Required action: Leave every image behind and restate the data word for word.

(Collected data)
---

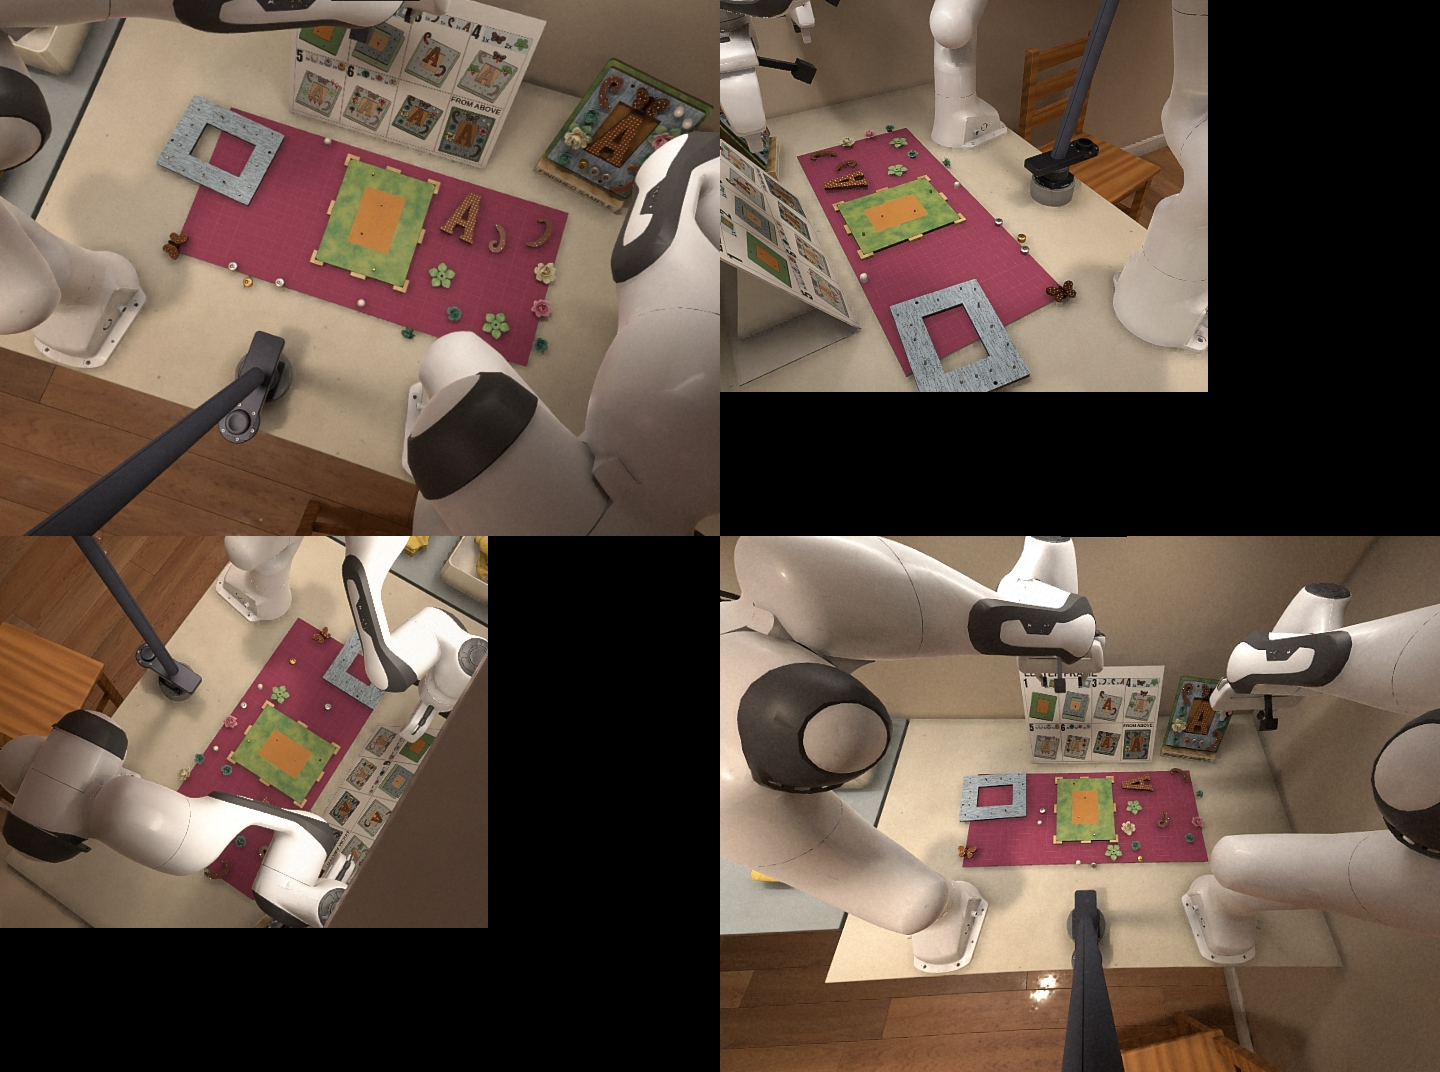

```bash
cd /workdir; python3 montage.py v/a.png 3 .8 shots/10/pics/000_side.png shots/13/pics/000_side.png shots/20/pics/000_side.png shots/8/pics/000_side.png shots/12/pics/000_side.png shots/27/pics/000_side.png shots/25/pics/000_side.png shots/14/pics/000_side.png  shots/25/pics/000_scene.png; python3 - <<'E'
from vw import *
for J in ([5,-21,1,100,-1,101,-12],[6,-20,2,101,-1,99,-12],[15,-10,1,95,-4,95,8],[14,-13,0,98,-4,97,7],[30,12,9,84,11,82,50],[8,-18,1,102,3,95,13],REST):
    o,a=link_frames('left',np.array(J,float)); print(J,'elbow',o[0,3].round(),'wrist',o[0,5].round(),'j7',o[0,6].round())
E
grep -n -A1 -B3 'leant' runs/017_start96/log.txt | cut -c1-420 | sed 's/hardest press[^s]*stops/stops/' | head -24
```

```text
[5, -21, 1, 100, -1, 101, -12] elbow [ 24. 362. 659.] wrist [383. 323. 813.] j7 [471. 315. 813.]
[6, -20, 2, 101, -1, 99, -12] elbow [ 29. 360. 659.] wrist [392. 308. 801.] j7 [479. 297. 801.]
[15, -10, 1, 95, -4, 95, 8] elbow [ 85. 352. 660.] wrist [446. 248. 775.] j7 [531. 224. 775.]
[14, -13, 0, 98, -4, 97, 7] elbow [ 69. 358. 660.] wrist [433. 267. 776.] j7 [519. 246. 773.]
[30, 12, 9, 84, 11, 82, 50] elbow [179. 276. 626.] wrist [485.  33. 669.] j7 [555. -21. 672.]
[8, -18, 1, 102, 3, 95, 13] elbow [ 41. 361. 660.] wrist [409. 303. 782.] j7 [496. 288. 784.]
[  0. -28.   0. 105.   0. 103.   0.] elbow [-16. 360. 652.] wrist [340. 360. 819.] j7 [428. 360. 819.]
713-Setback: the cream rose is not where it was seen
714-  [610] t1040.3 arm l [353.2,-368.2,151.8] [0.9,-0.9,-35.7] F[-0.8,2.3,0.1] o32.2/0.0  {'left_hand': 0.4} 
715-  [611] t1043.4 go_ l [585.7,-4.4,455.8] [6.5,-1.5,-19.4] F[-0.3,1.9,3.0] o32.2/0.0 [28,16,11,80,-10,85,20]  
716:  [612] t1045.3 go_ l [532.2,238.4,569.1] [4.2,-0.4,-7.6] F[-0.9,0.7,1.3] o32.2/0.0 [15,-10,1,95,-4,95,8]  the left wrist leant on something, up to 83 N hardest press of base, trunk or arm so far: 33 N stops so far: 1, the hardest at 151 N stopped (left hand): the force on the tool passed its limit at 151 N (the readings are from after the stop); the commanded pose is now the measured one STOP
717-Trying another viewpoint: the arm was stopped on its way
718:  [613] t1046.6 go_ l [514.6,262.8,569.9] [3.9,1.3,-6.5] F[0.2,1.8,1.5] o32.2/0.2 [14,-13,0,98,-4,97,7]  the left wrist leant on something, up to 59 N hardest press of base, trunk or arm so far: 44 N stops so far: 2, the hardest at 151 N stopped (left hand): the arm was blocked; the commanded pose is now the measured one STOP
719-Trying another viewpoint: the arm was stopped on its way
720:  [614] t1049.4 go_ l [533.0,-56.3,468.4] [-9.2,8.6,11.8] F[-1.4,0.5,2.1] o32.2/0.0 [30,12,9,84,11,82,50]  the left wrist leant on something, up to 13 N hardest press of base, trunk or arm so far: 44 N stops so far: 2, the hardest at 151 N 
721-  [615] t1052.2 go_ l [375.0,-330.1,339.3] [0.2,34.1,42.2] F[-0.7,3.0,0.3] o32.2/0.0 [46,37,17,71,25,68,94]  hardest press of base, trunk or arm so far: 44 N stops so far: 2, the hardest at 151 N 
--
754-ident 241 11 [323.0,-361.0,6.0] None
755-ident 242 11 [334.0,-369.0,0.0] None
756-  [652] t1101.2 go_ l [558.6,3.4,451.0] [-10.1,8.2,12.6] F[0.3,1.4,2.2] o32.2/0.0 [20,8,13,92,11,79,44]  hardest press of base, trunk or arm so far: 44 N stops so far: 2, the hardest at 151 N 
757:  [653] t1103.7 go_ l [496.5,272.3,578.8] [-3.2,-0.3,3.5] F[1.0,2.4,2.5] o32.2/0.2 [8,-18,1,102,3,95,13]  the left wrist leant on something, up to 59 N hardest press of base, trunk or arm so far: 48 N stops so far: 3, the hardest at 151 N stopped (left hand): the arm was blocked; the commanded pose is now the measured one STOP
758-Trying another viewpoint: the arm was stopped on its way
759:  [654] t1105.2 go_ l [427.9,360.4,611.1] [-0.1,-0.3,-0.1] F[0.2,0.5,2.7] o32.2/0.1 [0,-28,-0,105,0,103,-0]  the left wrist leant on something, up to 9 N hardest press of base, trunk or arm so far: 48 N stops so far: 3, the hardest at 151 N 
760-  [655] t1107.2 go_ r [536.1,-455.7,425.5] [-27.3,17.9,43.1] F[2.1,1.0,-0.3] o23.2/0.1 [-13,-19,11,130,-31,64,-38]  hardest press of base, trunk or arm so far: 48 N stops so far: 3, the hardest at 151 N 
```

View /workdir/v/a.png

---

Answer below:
```bash
cd /workdir; python3 montage.py v/a.png 3 .8 shots/10/pics/000_side.png shots/13/pics/000_side.png shots/20/pics/000_side.png shots/8/pics/000_side.png shots/12/pics/000_side.png shots/27/pics/000_side.png shots/25/pics/000_side.png shots/14/pics/000_side.png  shots/25/pics/000_scene.png; python3 - <<'E'
from vw import *
for J in ([5,-21,1,100,-1,101,-12],[6,-20,2,101,-1,99,-12],[15,-10,1,95,-4,95,8],[14,-13,0,98,-4,97,7],[30,12,9,84,11,82,50],[8,-18,1,102,3,95,13],REST):
    o,a=link_frames('left',np.array(J,float)); print(J,'elbow',o[0,3].round(),'wrist',o[0,5].round(),'j7',o[0,6].round())
E
grep -n -A1 -B3 'leant' runs/017_start96/log.txt | cut -c1-420 | sed 's/hardest press[^s]*stops/stops/' | head -24
```

```text
[5, -21, 1, 100, -1, 101, -12] elbow [ 24. 362. 659.] wrist [383. 323. 813.] j7 [471. 315. 813.]
[6, -20, 2, 101, -1, 99, -12] elbow [ 29. 360. 659.] wrist [392. 308. 801.] j7 [479. 297. 801.]
[15, -10, 1, 95, -4, 95, 8] elbow [ 85. 352. 660.] wrist [446. 248. 775.] j7 [531. 224. 775.]
[14, -13, 0, 98, -4, 97, 7] elbow [ 69. 358. 660.] wrist [433. 267. 776.] j7 [519. 246. 773.]
[30, 12, 9, 84, 11, 82, 50] elbow [179. 276. 626.] wrist [485.  33. 669.] j7 [555. -21. 672.]
[8, -18, 1, 102, 3, 95, 13] elbow [ 41. 361. 660.] wrist [409. 303. 782.] j7 [496. 288. 784.]
[  0. -28.   0. 105.   0. 103.   0.] elbow [-16. 360. 652.] wrist [340. 360. 819.] j7 [428. 360. 819.]
713-Setback: the cream rose is not where it was seen
714-  [610] t1040.3 arm l [353.2,-368.2,151.8] [0.9,-0.9,-35.7] F[-0.8,2.3,0.1] o32.2/0.0  {'left_hand': 0.4} 
715-  [611] t1043.4 go_ l [585.7,-4.4,455.8] [6.5,-1.5,-19.4] F[-0.3,1.9,3.0] o32.2/0.0 [28,16,11,80,-10,85,20]  
716:  [612] t1045.3 go_ l [532.2,238.4,569.1] [4.2,-0.4,-7.6] F[-0.9,0.7,1.3] o32.2/0.0 [15,-10,1,95,-4,95,8]  the left wrist leant on something, up to 83 N hardest press of base, trunk or arm so far: 33 N stops so far: 1, the hardest at 151 N stopped (left hand): the force on the tool passed its limit at 151 N (the readings are from after the stop); the commanded pose is now the measured one STOP
717-Trying another viewpoint: the arm was stopped on its way
718:  [613] t1046.6 go_ l [514.6,262.8,569.9] [3.9,1.3,-6.5] F[0.2,1.8,1.5] o32.2/0.2 [14,-13,0,98,-4,97,7]  the left wrist leant on something, up to 59 N hardest press of base, trunk or arm so far: 44 N stops so far: 2, the hardest at 151 N stopped (left hand): the arm was blocked; the commanded pose is now the measured one STOP
719-Trying another viewpoint: the arm was stopped on its way
720:  [614] t1049.4 go_ l [533.0,-56.3,468.4] [-9.2,8.6,11.8] F[-1.4,0.5,2.1] o32.2/0.0 [30,12,9,84,11,82,50]  the left wrist leant on something, up to 13 N hardest press of base, trunk or arm so far: 44 N stops so far: 2, the hardest at 151 N 
721-  [615] t1052.2 go_ l [375.0,-330.1,339.3] [0.2,34.1,42.2] F[-0.7,3.0,0.3] o32.2/0.0 [46,37,17,71,25,68,94]  hardest press of base, trunk or arm so far: 44 N stops so far: 2, the hardest at 151 N 
--
754-ident 241 11 [323.0,-361.0,6.0] None
755-ident 242 11 [334.0,-369.0,0.0] None
756-  [652] t1101.2 go_ l [558.6,3.4,451.0] [-10.1,8.2,12.6] F[0.3,1.4,2.2] o32.2/0.0 [20,8,13,92,11,79,44]  hardest press of base, trunk or arm so far: 44 N stops so far: 2, the hardest at 151 N 
757:  [653] t1103.7 go_ l [496.5,272.3,578.8] [-3.2,-0.3,3.5] F[1.0,2.4,2.5] o32.2/0.2 [8,-18,1,102,3,95,13]  the left wrist leant on something, up to 59 N hardest press of base, trunk or arm so far: 48 N stops so far: 3, the hardest at 151 N stopped (left hand): the arm was blocked; the commanded pose is now the measured one STOP
758-Trying another viewpoint: the arm was stopped on its way
759:  [654] t1105.2 go_ l [427.9,360.4,611.1] [-0.1,-0.3,-0.1] F[0.2,0.5,2.7] o32.2/0.1 [0,-28,-0,105,0,103,-0]  the left wrist leant on something, up to 9 N hardest press of base, trunk or arm so far: 48 N stops so far: 3, the hardest at 151 N 
760-  [655] t1107.2 go_ r [536.1,-455.7,425.5] [-27.3,17.9,43.1] F[2.1,1.0,-0.3] o23.2/0.1 [-13,-19,11,130,-31,64,-38]  hardest press of base, trunk or arm so far: 48 N stops so far: 3, the hardest at 151 N 
```

View /workdir/v/a.png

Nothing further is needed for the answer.